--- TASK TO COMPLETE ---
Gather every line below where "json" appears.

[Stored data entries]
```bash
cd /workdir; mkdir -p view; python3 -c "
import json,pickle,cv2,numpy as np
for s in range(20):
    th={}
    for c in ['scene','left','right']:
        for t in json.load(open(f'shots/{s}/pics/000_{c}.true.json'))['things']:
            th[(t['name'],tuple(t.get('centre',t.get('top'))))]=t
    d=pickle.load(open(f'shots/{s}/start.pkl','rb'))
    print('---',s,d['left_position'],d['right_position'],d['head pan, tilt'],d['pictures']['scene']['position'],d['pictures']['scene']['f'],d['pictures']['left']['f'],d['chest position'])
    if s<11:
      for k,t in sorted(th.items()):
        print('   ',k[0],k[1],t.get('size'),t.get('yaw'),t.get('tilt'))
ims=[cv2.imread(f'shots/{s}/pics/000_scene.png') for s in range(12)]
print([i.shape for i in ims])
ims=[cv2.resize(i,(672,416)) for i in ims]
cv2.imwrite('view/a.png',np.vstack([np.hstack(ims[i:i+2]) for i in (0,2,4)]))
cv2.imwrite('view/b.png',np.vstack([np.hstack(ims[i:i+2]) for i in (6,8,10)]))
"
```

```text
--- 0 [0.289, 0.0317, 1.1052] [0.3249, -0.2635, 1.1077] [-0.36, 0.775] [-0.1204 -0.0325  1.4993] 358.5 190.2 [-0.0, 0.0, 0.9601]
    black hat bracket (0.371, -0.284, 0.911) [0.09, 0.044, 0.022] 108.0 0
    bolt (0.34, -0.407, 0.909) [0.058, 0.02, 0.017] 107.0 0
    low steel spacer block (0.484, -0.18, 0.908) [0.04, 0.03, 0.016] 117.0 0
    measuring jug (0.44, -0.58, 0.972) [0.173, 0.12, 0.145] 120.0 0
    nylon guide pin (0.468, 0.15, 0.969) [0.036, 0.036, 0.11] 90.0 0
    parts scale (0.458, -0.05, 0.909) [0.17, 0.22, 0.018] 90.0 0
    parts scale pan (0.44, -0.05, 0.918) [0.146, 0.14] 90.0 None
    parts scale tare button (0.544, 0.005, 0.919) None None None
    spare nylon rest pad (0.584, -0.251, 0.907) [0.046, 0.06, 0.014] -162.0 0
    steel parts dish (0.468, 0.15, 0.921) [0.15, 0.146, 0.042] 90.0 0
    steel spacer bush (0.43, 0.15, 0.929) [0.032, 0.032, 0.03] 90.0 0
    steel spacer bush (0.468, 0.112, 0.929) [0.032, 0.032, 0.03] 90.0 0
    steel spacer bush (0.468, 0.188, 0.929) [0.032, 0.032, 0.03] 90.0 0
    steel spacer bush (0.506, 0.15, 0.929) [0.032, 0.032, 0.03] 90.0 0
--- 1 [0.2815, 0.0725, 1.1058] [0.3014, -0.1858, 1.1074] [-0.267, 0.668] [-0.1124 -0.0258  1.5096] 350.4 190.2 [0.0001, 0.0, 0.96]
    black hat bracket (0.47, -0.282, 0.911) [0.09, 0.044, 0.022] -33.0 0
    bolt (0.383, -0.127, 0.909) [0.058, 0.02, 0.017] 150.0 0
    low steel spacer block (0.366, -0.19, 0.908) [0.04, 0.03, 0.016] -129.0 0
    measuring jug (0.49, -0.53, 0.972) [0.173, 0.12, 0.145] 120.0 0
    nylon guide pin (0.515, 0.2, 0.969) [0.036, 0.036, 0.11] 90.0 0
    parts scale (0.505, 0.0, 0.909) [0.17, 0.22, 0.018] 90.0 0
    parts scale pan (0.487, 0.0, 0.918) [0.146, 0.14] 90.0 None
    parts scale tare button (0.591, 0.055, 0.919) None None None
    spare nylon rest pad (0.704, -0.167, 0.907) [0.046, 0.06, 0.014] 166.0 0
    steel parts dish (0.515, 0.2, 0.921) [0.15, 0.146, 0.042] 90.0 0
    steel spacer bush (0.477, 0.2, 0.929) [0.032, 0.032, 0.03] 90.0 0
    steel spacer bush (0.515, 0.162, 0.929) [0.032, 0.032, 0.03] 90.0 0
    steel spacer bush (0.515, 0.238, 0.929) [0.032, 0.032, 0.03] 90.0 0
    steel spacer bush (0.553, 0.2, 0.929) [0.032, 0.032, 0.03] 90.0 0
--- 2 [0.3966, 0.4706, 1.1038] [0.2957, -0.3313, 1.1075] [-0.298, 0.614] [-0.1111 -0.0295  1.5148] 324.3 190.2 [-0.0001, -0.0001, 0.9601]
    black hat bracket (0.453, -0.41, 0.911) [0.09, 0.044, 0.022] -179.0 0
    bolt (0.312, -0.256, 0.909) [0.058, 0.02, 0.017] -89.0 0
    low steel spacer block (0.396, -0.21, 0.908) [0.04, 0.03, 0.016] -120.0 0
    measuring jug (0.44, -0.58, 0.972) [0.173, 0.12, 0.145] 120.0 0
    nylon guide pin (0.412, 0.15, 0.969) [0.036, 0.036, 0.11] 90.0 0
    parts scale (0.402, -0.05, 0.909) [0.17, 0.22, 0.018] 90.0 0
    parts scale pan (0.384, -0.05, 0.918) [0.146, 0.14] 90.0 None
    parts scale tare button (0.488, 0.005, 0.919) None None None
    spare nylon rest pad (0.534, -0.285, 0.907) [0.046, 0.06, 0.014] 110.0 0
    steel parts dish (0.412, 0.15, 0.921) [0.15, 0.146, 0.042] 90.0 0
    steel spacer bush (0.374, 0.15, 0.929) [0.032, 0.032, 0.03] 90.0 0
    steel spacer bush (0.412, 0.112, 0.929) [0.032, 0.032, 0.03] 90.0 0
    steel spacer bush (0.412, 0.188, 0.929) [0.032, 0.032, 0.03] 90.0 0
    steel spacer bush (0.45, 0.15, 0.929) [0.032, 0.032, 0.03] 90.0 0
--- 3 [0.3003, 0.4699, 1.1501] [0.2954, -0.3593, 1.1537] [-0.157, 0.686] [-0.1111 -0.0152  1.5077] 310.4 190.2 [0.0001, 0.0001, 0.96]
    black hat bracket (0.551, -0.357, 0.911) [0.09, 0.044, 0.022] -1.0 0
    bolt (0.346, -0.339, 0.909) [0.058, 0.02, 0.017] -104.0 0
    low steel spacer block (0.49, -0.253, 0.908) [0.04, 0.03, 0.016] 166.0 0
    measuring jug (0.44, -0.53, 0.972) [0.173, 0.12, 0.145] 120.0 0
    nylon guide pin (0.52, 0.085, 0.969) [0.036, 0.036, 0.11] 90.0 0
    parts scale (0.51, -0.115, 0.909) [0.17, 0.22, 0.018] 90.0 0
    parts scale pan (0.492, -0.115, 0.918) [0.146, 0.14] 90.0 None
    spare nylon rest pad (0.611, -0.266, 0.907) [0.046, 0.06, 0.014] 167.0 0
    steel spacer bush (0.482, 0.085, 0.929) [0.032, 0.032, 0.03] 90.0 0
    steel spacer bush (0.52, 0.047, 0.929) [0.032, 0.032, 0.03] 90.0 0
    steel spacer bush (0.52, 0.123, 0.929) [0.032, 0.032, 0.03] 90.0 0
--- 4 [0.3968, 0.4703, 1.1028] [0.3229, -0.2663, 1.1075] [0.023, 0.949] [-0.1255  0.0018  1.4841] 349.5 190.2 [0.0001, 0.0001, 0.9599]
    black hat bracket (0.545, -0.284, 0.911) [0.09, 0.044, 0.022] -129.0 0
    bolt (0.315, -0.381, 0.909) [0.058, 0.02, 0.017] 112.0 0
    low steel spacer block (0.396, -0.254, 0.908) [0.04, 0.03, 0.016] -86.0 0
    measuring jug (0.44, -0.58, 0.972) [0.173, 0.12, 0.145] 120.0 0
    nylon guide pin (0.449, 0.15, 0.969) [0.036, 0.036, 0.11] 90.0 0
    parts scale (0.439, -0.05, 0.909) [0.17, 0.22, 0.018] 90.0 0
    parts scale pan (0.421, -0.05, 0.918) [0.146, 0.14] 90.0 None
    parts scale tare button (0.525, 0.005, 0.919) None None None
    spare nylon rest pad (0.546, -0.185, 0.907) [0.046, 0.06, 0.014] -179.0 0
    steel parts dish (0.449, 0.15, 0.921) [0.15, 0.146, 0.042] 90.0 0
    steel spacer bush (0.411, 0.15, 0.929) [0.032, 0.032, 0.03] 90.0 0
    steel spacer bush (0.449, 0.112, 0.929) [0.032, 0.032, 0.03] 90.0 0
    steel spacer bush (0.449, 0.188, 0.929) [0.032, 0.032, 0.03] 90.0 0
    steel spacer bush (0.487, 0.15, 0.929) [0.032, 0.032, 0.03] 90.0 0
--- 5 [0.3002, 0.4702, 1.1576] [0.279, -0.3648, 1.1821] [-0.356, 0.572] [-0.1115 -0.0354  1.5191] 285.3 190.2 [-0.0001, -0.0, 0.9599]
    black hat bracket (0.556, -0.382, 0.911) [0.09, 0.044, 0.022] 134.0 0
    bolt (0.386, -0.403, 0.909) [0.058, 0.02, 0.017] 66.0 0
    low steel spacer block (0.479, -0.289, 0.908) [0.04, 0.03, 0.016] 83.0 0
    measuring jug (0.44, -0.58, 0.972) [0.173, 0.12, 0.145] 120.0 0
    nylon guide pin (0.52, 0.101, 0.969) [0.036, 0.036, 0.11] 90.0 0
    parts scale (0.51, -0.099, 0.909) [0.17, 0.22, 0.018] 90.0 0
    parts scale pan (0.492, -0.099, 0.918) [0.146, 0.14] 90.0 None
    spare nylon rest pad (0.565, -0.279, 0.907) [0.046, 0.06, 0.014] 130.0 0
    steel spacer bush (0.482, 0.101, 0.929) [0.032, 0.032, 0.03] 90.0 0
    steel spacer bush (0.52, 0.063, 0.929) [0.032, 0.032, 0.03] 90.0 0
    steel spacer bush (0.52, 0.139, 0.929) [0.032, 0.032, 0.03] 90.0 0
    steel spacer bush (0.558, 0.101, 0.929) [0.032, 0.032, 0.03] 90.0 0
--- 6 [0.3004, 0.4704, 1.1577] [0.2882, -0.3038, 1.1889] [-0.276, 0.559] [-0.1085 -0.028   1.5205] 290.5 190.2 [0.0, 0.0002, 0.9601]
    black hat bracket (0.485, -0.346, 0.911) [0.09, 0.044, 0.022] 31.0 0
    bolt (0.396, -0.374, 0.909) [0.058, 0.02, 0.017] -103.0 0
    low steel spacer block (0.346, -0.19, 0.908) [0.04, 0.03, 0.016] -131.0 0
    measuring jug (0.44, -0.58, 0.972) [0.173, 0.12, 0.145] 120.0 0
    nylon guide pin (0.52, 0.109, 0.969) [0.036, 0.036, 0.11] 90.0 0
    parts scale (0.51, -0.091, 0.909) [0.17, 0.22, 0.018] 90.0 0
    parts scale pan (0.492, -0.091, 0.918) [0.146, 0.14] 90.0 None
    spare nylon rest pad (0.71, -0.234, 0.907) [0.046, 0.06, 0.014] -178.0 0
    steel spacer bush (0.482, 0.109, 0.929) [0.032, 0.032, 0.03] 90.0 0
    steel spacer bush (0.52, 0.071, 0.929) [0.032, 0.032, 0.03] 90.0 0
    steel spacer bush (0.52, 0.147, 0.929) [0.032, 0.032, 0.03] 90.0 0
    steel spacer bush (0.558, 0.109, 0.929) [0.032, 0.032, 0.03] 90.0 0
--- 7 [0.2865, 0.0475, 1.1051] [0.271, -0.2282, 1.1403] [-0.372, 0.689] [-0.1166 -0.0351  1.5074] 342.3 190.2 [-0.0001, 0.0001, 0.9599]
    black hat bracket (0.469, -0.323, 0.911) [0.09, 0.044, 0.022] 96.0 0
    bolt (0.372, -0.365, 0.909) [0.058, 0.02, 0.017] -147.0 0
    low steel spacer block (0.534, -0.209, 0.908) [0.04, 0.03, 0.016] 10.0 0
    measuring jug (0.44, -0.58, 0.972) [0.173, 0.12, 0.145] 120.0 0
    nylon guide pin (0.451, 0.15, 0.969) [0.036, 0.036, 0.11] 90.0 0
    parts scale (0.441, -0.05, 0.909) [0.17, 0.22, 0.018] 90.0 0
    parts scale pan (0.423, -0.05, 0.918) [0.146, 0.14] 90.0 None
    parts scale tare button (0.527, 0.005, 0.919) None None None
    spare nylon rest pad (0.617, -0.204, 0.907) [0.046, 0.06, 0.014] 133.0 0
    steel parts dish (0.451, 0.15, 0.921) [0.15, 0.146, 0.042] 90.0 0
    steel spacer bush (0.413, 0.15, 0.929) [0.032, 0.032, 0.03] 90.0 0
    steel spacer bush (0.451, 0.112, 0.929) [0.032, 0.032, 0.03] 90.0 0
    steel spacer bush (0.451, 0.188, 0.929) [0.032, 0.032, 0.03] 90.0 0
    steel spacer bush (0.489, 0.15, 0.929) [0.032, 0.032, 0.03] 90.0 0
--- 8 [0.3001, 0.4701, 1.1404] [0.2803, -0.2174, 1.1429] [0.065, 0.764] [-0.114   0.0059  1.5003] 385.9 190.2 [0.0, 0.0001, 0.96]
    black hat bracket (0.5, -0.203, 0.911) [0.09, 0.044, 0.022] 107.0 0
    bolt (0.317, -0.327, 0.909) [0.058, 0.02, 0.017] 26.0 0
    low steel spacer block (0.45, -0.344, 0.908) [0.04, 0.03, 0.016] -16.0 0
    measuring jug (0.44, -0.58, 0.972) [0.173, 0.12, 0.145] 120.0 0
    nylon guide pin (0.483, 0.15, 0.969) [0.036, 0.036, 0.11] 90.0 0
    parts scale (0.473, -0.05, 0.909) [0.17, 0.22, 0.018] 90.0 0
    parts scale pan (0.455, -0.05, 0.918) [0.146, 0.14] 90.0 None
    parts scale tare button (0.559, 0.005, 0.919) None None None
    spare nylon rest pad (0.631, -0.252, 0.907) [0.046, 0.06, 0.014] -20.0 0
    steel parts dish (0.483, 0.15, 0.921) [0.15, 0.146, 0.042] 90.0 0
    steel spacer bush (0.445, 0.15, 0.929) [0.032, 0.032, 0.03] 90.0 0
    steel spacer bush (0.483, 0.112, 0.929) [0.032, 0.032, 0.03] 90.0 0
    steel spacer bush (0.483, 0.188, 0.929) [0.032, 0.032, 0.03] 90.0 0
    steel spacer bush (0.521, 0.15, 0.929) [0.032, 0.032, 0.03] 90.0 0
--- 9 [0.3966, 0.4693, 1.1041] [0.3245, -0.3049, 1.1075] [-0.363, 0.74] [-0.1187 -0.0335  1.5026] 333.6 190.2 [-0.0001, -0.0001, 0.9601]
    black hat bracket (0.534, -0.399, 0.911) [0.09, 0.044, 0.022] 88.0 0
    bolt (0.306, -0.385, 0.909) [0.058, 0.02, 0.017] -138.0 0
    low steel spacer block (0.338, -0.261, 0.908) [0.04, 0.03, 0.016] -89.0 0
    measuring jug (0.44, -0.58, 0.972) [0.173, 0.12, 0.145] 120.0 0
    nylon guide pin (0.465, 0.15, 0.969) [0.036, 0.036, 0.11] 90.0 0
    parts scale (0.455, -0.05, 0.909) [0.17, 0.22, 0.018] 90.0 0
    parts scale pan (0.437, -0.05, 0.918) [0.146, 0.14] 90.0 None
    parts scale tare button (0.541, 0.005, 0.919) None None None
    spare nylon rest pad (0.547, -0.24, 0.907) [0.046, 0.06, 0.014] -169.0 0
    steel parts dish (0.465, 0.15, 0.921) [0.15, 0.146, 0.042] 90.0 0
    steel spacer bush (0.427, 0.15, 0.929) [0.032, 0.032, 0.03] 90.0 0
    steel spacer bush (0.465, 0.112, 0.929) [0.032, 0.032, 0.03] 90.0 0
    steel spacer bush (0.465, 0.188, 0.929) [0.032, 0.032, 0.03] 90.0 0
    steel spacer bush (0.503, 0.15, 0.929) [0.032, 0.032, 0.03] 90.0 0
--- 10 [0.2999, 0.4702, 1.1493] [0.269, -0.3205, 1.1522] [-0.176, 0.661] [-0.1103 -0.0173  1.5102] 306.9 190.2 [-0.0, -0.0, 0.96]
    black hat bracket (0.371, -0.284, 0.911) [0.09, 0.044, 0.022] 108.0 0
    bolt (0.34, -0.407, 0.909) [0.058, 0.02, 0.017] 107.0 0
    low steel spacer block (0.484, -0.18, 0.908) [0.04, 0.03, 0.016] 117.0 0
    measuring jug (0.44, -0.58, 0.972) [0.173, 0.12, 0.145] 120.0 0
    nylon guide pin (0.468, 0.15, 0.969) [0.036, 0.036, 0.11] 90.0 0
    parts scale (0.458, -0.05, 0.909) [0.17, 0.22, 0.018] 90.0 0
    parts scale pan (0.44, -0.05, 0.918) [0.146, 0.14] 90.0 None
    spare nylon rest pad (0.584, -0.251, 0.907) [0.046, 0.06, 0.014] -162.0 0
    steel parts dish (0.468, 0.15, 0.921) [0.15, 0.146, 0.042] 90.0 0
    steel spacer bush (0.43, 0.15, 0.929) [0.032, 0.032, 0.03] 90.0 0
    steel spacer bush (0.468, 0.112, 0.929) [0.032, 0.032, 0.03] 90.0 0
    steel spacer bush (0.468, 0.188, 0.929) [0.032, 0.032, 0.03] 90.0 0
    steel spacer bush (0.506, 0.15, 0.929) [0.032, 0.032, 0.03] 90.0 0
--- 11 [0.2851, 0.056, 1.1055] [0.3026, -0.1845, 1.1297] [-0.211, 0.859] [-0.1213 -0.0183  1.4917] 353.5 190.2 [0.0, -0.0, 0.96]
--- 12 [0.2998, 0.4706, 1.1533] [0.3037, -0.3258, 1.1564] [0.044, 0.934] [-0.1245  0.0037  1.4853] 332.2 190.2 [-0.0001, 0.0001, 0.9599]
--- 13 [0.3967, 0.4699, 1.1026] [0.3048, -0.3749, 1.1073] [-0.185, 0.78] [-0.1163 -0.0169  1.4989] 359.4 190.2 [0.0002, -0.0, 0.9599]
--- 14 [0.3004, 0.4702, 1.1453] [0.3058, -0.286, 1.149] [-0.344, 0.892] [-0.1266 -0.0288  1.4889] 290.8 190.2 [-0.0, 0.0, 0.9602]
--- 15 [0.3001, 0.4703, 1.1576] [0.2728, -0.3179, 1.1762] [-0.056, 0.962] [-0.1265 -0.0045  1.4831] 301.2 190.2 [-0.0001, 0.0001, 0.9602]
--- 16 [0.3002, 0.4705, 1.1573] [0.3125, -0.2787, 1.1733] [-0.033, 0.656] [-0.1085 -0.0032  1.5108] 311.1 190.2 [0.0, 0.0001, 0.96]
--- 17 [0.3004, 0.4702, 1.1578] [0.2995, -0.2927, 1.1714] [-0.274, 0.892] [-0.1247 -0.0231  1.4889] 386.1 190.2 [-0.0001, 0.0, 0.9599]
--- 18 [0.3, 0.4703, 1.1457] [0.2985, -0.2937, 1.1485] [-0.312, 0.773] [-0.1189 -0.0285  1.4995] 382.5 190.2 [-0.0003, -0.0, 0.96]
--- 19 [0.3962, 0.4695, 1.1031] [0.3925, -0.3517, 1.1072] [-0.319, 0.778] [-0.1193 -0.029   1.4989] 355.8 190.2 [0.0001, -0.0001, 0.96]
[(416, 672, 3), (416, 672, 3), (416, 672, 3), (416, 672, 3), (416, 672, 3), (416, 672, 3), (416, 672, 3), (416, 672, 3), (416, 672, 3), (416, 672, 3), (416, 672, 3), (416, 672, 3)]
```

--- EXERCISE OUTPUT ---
import json,pickle,cv2,numpy as np
        for t in json.load(open(f'shots/{s}/pics/000_{c}.true.json'))['things']:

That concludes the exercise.